The one unforgivable sin. Not everyone that speaks in the Spirit is a prophet. Only those who live in the way of the Lord.
So, there's confirming our second thing. The first thing it says, if they speak different doctrine. We've said that's one way you know a false prophet is by the fruit of what he speaks.
But it also says, if he lives in the way of the Lord. That's the second thing. His character and his conduct.
It says here, Not everyone who speaks in the Spirit is a prophet. Only those who live in the way of the Lord. Thus, it is by their conduct that you can tell false prophets from truth.
So, that's
that fruit that we mentioned second earlier. Similarly, no prophet shall eat while he is in the Spirit. If he does, he's a false prophet.

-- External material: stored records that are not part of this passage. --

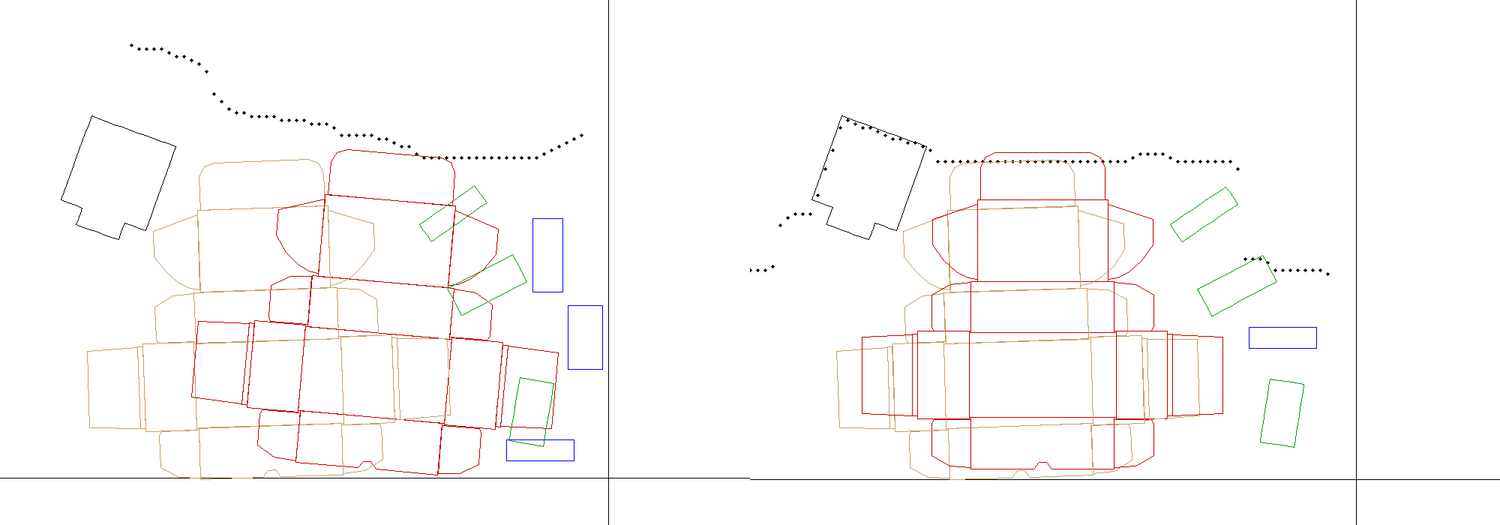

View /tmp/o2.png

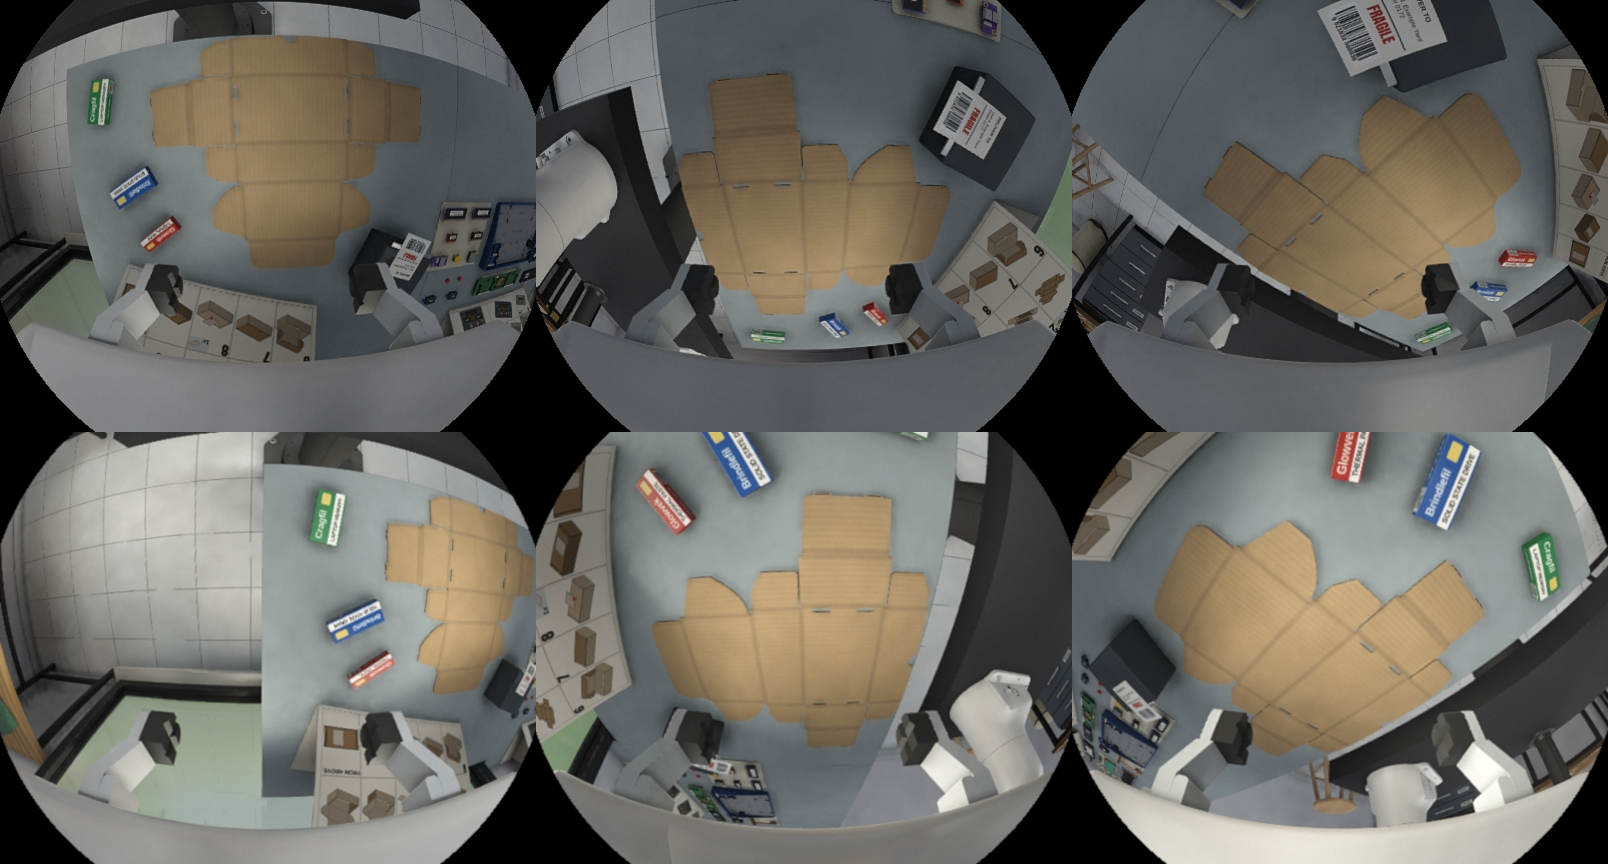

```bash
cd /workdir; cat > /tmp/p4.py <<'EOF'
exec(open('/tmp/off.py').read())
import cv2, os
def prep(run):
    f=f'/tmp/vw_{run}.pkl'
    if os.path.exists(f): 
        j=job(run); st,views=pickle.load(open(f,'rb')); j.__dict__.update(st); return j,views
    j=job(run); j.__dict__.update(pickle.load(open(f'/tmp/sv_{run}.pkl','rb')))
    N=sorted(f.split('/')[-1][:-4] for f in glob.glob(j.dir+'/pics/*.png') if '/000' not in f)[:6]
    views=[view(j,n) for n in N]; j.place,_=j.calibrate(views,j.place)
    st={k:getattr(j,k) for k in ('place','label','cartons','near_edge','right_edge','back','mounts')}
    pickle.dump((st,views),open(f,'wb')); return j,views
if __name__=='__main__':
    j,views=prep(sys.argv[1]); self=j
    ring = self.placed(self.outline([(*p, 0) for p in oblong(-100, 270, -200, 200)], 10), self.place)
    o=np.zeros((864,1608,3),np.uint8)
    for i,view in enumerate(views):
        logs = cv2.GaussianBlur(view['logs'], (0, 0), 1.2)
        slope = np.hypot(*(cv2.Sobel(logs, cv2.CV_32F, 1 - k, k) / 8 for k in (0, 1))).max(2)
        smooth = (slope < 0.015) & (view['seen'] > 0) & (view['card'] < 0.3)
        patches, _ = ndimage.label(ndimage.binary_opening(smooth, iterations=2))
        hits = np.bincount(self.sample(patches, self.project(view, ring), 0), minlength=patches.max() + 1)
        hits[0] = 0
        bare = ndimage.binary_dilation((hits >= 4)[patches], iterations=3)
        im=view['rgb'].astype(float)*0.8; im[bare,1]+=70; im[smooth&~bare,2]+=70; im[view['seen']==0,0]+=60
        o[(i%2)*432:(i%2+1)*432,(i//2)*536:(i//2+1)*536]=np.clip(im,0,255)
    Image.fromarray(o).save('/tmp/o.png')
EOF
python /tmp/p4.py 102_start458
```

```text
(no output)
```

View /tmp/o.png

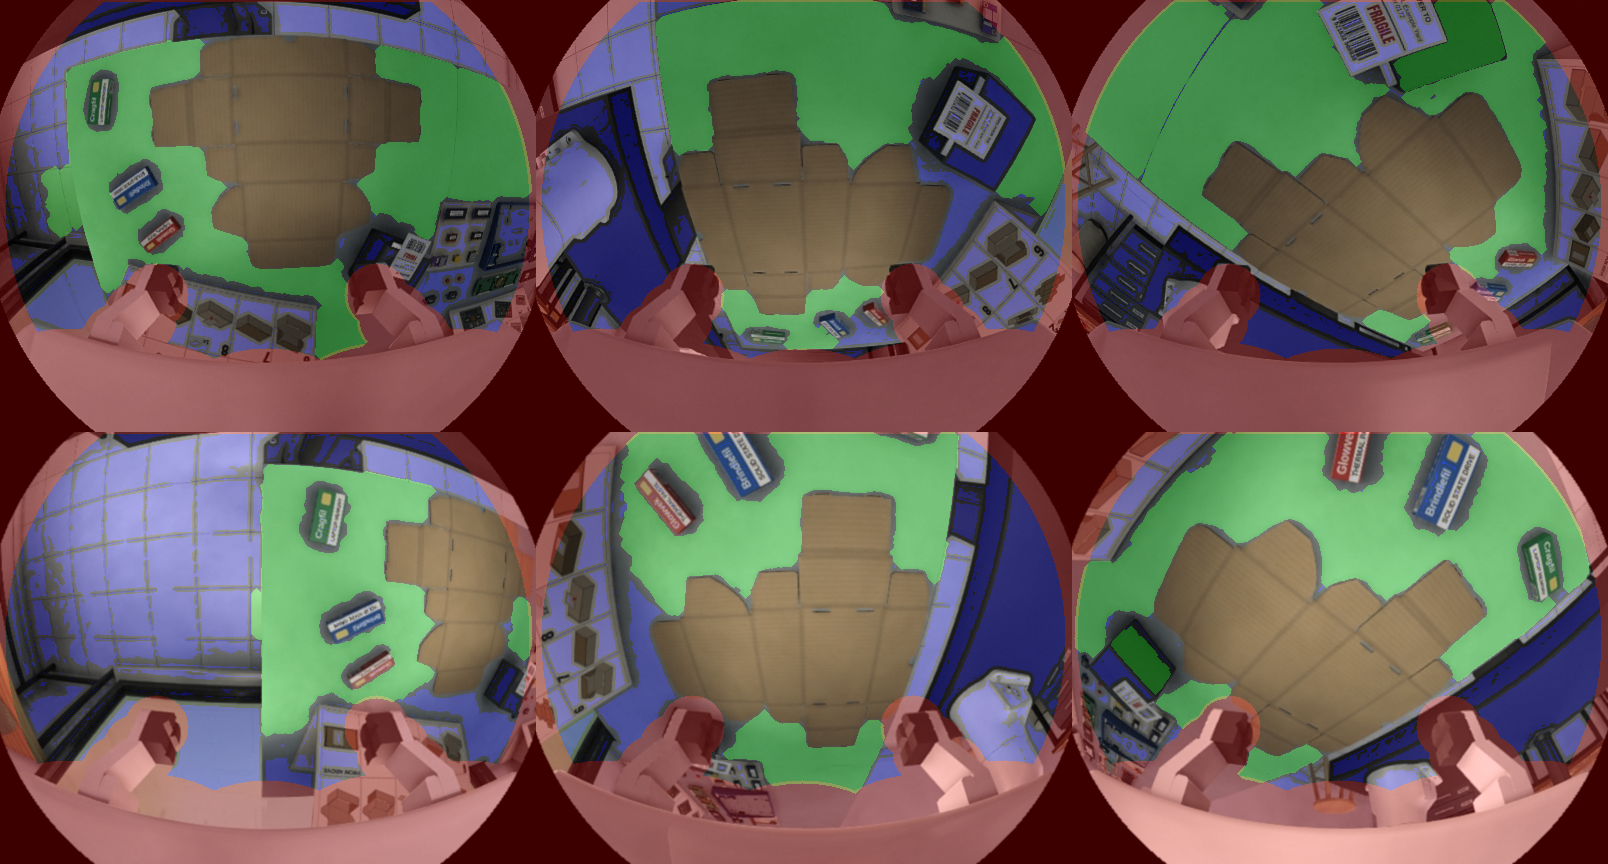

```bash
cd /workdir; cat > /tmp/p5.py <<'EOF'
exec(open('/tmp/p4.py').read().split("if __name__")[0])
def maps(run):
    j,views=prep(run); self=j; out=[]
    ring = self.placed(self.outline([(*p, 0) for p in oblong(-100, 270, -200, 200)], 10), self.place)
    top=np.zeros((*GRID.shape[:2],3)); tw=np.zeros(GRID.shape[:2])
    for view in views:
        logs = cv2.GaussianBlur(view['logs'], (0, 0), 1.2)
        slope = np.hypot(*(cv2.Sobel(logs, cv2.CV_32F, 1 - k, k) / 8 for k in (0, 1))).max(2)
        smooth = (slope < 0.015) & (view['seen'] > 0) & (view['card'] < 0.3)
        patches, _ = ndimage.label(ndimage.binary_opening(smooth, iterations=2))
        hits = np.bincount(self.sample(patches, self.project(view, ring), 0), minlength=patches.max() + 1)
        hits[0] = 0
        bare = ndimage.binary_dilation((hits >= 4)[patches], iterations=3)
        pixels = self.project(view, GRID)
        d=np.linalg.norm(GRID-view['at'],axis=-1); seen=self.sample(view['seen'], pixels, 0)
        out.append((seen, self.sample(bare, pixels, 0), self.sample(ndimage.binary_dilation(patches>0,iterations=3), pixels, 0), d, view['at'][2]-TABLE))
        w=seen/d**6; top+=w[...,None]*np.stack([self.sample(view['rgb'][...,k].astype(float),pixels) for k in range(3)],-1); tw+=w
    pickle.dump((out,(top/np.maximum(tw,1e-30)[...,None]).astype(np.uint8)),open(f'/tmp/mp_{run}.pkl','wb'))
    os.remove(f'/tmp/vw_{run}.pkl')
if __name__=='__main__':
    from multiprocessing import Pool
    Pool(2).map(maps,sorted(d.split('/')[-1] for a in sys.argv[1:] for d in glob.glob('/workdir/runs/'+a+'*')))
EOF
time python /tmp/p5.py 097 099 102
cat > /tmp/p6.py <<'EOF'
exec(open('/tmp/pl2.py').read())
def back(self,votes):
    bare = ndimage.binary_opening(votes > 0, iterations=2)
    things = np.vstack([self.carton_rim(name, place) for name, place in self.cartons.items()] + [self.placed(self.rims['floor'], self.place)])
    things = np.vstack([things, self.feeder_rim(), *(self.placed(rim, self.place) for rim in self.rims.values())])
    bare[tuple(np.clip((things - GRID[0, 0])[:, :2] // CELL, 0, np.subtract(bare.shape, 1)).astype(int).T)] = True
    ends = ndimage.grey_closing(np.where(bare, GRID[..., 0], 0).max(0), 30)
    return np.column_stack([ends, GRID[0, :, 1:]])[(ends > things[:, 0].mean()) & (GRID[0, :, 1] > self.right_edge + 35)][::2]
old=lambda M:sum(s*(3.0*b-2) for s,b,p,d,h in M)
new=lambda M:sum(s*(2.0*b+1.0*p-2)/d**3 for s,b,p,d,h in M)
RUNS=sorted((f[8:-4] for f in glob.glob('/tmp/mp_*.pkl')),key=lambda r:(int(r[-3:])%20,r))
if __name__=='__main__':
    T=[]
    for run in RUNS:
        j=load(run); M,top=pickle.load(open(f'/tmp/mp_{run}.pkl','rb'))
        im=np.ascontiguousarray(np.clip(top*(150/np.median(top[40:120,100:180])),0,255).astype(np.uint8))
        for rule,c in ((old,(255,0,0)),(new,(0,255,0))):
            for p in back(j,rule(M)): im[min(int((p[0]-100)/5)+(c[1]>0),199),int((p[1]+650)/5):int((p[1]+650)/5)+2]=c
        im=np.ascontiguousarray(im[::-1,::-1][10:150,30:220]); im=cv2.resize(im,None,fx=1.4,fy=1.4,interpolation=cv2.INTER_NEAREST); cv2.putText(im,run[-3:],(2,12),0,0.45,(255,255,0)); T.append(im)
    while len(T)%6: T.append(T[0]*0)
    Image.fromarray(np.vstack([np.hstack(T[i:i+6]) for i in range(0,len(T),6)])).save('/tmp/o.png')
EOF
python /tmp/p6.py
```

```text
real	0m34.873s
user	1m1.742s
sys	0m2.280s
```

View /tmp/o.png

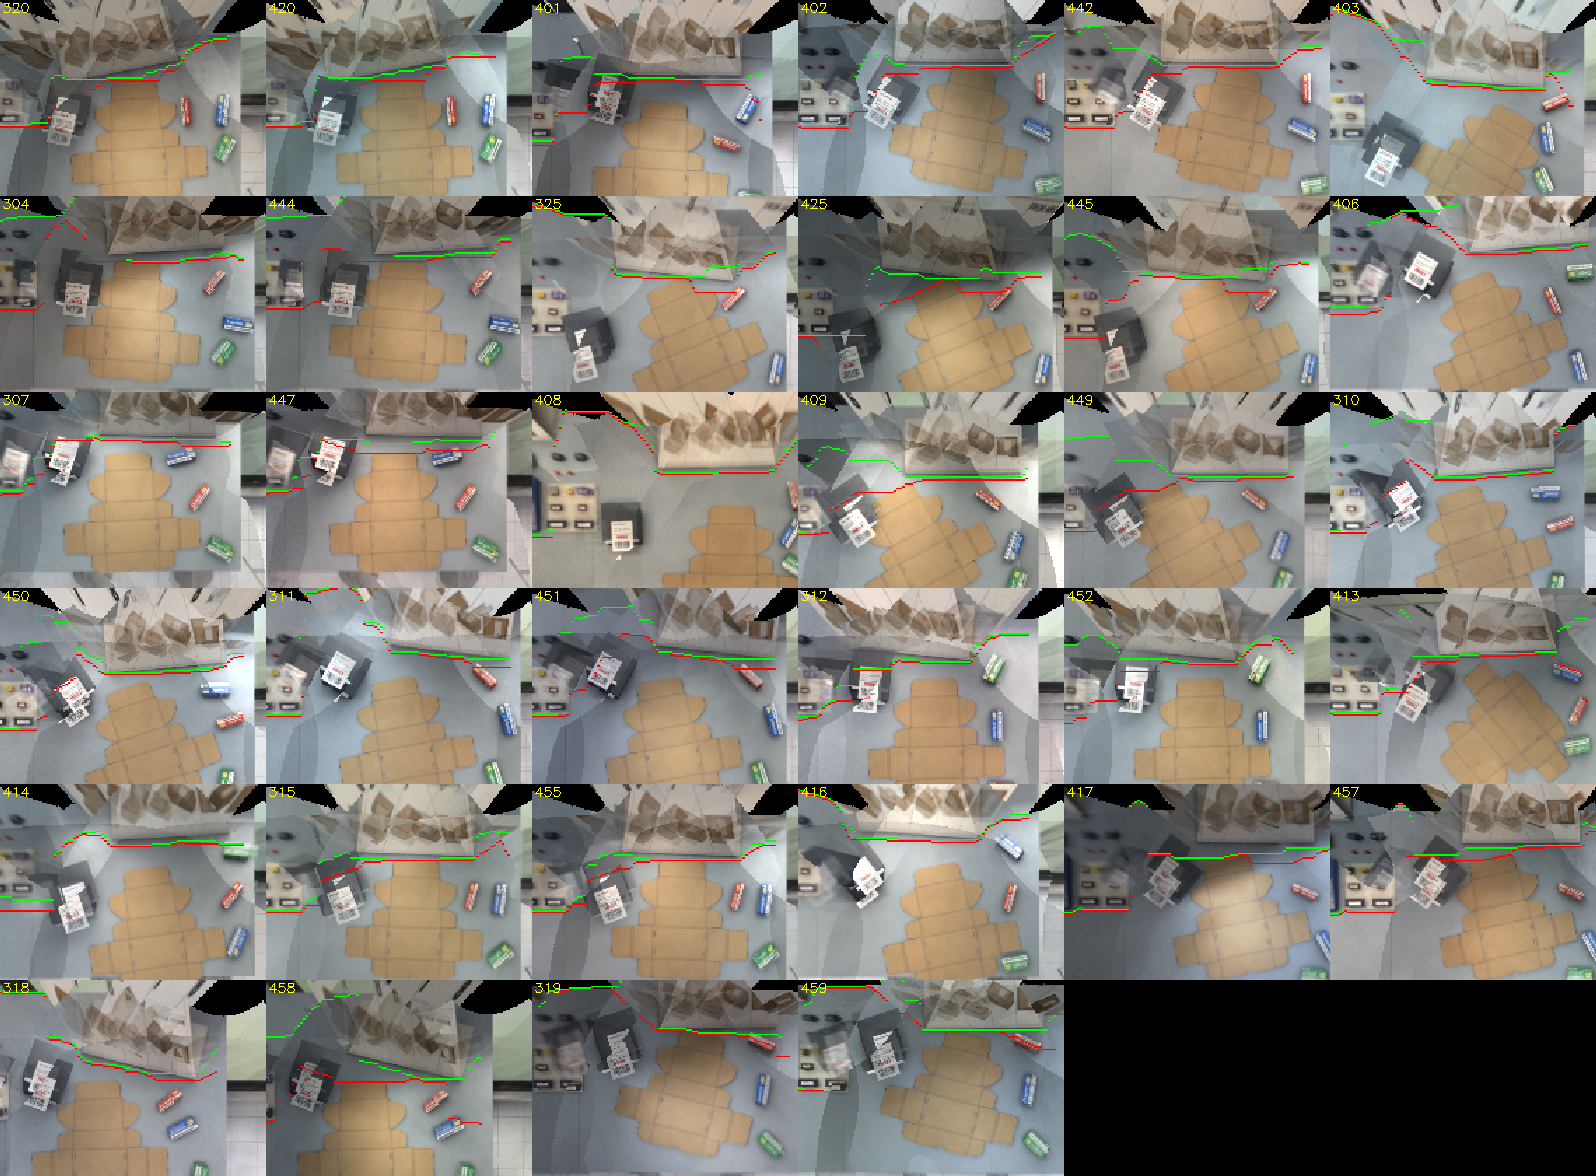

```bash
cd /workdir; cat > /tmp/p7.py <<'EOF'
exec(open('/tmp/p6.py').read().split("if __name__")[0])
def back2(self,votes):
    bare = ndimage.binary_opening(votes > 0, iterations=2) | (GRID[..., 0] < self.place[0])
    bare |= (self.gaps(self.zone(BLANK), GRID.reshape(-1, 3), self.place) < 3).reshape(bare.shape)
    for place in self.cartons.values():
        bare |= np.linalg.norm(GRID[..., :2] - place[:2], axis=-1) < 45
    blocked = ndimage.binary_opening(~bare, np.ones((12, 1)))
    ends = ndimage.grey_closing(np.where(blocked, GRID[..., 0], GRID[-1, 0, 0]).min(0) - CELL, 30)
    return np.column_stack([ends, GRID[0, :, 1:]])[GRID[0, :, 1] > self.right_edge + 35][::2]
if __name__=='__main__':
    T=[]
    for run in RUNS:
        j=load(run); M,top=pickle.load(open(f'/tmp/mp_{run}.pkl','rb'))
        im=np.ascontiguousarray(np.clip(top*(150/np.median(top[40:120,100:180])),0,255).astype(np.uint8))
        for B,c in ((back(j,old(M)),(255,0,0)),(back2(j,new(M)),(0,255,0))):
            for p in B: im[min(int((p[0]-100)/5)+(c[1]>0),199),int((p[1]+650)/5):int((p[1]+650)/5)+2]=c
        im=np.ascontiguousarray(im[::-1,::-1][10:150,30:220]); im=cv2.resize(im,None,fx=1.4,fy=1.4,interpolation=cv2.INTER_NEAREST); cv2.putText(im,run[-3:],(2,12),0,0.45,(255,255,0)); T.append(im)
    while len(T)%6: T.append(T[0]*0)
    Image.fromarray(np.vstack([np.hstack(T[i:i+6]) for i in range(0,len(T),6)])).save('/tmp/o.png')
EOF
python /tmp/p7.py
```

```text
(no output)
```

Now, apparently, in the Spirit meant when he kind of goes into a trance or something like that. When he's in a trance or prophesying, he can't say, bring me food. You know, he doesn't have an appetite when he's in a trance.
So, he's
faking it. If he eats while he's in a trance or while he's in the Spirit, he's a false prophet. Even if a prophet teaches the truth, if he does not do what he teaches, he's a false prophet.
So, the guy has to live it as well as teach it. However, if a prophet that has been approved and found true and lives out the cosmic mystery of the Church, does not teach you to do all that he does himself, you should not judge such a prophet. I guess what he means is that he may be doing more than he requires you to do.
That a man may
live by stricter rules for himself than he teaches others to live by. That's okay. Paul did, for example.
Paul said that he had the right to be paid for the mystery, but he chose not to do so. He said Peter did and the other apostles did, but he and Barnabas chose not to do so. So, Paul lived by a stricter code than that which he enforced in his teaching.
I think that's
what this must mean when it says, if he does not teach you to do all that he does himself, you should not judge such a prophet. His judgment must be left to God, for the prophets in the past also did such things. But anyone who says in the Spirit, give me silver, or asks for anything else, do not listen to him.
But if he tells you
to give to others that are in want, let no one judge him. So, it's interesting how the Didache had this section for the church to recognize true prophets and false prophets. And he kind of equated them with false and true apostles.
If an apostle comes
to you and asks for money, he's a false prophet. You'd think he'd say he's a false apostle. But apparently the word false prophet or prophet is being used more generically of anyone who speaks to the church.
An apostle,
a teacher, an exhorter, a prophet, anyone who searches to speak like the oracles of God, and therefore would be judged as a prophet. And, it's noticed that asking for food, asking for money, staying too long at the church's expense, all these things were signs of a false prophet. And apparently there must have been a lot of people traveling around in the early church who thought themselves prophets and called themselves prophets, so they had to have some way of judging who was and who was not.
Anyway,
Jesus said we'll know them by their fruits, and we've examined quite a few scriptures about what that looks like, and we're pretty much out of time, so we'll stop there.